At a routine blood test for the Graves, I got myself tested on food allergys. A tip, don’t get tested on food allergys if you don’t want to know the outcome.
It said I had a sensitivity to gluten. A sensitivity, not full blown allergy but I’m a sensitive person like that. And yes, there we have it. It’s so epidemic that people actually think you’re a poseur when you say you have that allergy. It’s like you have to take your blood result test everywhere to prove you’re the real deal. You can be allergic to all kinds of stuff and peole will accept. Say you’re allergic to gluten and in the best case, eyes start rolling.
Anyhow, the epidemic is real and it’s only this real because they put that stuff in practically everything. Since I accepted it (2 month ago), months after the result, I lost 3 kg’s, my menstruation is à point and my PMS is reduced from 10 days to 0.25 day. I really wonder what my next blood test will reveal for my goiter. Gluten/wheat is avoidable. Especially since I don’t drink beer anymore, with being a raging alcoholic and all. But it ain’t always easy. Yesterday my family was enjoying a chicken wrap and I try to tag along with a wrap made of rice paper. My daughter asked “mom are you eating plastic?” And it looked like barf in a flaccid broken condom. So, yeah.
What I did manage to make last was a birthday cake for my oldest. I wanted in on the fun so I made her preferred cake vegan (if you use agar agar) and gluten free. Guilt free too because the next day, after I ate half a cake, I managed to weigh less than the day before! I had to eat it because half of the kids knew they didn’t like it. Before tasting it. Because kids are dicks like that. In this case, I didn’t mind.
Ok, I’ll give you the recipe of my vegan, lactose free, guilt free blueberry-strawberry cheesecake
Act as followed:
Berrys: Take a bag of blueberry’s and strawberry’s out of the freezer, throw it in a pan and let it boil in with as much sugar as you seem fit. Let it cook a bit to a firm mass.
For the cake (the bisquit bottom you see here above poking trough the cheesecake). This cake can be used for a fruit cake too. It’s a familly secret to a light and moisty cake so shhhttt, don’t tell any further.
3 eggs – 150 gr (5.3 Oz) sugar and 1 vanilla sugar , a pinch of salt
Flour: 30 gr (1.05 Oz) gluten free flour (I used Schär) , than 30 of that glutenfree flower mixed with baking powder to make my own self rising flour and 30gr potato starch
Mix egg whites and one by one put the yolks with it (keep mixing). Than the sugar, easy does it and the same goes for the flour, that comes last. Throw it in a greased and gluten free flowered tin and put in the oven at – 180°C (356 Farenheit) for 30-40 min (or do the needle test)
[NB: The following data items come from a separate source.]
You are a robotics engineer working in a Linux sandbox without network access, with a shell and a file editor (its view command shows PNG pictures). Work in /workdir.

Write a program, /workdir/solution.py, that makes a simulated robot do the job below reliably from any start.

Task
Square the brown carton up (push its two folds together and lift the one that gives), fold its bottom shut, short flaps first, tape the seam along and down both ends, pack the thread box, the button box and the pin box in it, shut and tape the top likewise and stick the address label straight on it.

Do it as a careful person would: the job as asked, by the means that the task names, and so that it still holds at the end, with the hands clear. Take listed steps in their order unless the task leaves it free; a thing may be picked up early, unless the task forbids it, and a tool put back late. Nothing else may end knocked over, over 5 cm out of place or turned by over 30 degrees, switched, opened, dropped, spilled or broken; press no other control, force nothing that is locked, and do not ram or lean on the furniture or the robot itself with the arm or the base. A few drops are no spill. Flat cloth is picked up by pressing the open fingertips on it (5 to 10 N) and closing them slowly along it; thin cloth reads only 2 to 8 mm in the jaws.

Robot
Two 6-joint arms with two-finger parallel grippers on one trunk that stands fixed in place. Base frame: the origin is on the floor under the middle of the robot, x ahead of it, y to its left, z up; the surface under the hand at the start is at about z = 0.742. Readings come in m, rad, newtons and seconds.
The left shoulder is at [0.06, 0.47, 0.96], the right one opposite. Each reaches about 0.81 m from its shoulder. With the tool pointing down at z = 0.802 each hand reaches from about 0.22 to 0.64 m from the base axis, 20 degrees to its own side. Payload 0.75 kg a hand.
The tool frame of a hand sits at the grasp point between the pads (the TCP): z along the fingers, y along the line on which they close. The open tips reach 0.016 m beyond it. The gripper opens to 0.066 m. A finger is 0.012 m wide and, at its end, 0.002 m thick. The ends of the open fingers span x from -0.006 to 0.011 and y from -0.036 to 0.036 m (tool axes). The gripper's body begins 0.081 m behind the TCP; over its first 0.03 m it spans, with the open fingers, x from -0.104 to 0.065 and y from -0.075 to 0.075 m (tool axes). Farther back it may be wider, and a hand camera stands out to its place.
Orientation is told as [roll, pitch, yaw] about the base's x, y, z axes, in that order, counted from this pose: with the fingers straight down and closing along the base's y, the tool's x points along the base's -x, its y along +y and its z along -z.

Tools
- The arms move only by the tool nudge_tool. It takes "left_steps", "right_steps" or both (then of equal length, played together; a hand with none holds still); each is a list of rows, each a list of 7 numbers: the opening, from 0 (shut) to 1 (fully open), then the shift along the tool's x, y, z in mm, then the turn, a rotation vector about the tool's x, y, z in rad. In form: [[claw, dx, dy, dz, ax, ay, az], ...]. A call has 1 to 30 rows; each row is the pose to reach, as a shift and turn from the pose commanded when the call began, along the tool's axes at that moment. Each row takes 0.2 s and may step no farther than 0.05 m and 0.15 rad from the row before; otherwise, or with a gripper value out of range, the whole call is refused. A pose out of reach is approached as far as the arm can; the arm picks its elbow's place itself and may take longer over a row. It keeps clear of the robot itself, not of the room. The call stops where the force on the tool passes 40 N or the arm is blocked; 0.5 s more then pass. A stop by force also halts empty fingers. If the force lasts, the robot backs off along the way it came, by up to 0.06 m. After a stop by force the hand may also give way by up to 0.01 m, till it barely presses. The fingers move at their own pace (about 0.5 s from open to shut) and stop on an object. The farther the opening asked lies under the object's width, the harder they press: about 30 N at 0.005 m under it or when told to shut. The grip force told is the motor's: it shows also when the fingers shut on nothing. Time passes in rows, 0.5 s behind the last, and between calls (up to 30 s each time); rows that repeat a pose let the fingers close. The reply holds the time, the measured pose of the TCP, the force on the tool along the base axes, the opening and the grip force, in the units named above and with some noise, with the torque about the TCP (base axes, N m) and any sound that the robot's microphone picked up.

500g Alpro soya mild & creamy/ Soy yoghurt natur 17.63 Oz (the metric system rules BTW), 150 gr sugar, 2 vanilla sugar, ¼ l alpro soya room / 8.45 fl oz (soy cream) 8 leafs of jelly or 2 baggys agar agar.
Put the jelly in cold water, squeeze it and throw it in the hot berry sauce. Put the hot berry sauce in the soy yoghurt along with the sugar (or taste if you think it’s sweet enough) and pour the half mixed cream with it.
Pour the goodness over the bisquit and put it in the fridge for a night. That’s it. Enjoy!
P.S.: I made it with jelly so I don’t know how to use the agar agar. It’ll be something I test another time.